Jednak zdarzyło sie ostatnio coś co wyjątkowo rozczuliło me serce a łza zawirowała w oku. Na zakupy do sklepu w którym pracuje przyszło pewne małżeństwo z dwójką małych murzyniątek. Zrobili dość konkretne zakupy, przy czym każde z dzieci trzymało w swych małych rączkach swoją część, a następnie rozdzieli sie w celu zwiedzania kolejnych działów sklepu. Jak to zwyczajowo już przystało mama wzięła dzieci by tato mógł chwile odpocząć od zgiełku dziecięcych pisków i zachcianek...po czym po krótkiej chwili, mały chłopiec zagubiony i chyba nieco znudzony już zabawą pośród damskiej odzieży wkrzyknął głośno na całe swoje gardełko: Tato, gdzie jesteś?
I trzeba by zobaczyć jego wielkie, zagubione, szukające kontaktu z Tatą oczka. Na co tato murzyn swym donośnym głosem odpowiedział: Synu tu jestem. Chłopiec bez problemu rozpoznał głos swego taty,przybiegł ile sił w nóżkach, chwycił go za rękę i dalej poszli już razem.
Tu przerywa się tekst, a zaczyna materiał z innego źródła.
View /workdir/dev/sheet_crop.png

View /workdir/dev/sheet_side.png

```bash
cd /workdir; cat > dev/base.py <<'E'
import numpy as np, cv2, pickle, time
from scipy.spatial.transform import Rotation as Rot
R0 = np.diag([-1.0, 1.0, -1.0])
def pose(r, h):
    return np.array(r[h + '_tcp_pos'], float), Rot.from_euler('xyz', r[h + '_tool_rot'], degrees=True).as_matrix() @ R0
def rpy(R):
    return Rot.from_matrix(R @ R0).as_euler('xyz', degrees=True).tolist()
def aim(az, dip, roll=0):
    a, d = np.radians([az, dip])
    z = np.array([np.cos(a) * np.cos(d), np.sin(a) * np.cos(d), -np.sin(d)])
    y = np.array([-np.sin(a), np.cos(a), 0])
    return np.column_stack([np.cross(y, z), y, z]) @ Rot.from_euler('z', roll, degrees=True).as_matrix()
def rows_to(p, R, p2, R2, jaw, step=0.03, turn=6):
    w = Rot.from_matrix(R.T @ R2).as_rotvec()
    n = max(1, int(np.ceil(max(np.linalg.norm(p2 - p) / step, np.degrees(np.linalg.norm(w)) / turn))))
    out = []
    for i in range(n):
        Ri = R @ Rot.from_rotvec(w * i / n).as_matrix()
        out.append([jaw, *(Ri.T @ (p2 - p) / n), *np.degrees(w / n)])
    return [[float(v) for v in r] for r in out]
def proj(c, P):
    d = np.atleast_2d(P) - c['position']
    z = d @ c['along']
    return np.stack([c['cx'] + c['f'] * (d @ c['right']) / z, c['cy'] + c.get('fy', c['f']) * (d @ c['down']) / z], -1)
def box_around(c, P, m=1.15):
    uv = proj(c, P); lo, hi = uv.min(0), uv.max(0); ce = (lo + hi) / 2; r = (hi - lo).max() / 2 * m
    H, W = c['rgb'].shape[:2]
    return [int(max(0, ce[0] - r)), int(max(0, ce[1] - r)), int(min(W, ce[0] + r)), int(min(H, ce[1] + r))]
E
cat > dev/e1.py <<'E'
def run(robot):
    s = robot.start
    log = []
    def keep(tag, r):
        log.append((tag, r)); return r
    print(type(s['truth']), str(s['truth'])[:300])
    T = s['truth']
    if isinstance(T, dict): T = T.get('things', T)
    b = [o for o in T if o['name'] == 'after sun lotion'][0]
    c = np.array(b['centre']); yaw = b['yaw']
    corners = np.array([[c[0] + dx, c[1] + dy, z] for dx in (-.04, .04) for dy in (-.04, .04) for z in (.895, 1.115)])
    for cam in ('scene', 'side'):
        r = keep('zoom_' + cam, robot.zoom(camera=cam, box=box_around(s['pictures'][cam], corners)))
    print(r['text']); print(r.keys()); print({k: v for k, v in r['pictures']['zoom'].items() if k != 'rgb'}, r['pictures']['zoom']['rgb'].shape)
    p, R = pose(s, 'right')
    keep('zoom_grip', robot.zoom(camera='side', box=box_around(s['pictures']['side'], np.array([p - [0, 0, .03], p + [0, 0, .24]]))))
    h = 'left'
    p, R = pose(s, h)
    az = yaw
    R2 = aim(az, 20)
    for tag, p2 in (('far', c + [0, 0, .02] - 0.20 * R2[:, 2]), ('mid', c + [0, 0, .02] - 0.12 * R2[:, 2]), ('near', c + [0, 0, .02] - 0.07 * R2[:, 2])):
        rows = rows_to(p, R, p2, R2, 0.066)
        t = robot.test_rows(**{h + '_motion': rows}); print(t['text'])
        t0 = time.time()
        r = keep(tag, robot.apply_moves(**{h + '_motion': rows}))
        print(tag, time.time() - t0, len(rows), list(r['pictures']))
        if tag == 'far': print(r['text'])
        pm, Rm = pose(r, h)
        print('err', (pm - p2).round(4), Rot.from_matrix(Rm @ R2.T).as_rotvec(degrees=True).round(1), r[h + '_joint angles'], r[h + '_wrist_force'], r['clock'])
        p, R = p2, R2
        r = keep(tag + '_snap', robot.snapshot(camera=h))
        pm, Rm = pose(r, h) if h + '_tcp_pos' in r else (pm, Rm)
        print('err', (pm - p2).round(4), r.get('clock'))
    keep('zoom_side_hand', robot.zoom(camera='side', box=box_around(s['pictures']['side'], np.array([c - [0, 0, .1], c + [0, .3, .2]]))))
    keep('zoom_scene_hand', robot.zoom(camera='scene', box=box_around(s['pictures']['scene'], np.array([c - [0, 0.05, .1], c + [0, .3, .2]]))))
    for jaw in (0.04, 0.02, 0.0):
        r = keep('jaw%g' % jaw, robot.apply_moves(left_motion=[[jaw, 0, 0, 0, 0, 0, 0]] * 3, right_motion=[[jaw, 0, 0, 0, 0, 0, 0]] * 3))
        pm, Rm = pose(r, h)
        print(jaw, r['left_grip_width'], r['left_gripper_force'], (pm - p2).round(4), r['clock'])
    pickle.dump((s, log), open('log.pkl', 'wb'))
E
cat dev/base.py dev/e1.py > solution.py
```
I to podsunęło mi pewną refleksje, jak bardzo Bóg, który również nazywa się naszym Ojcem, Tatą chce, tęskni i pragnie takiego kontaktu z nami... abyśmy w każdej chwili naszego życia wołali do Niego Tato, gdzie jesteś potrzebuje twojej wskazówki, nie wiem co mam dalej robić ze swoim życiem, gdzie jesteś? Jaki jest twój plan?? Słowo które dane jest nam jako drogowskaz mówi, że On jest początkiem i końcem, alfa i omega. On zaplanował twój początek, myślał o tobie zanim jeszcze się narodziłeś, ale chce również być końcem w twoim życiu, do którego dasz mu prawo i zawołasz: Tato, gdzie jesteś?? Potrzebuje ciebie w swoim życiu. A twój koniec będzie najpiękniejszą historią z happy endem.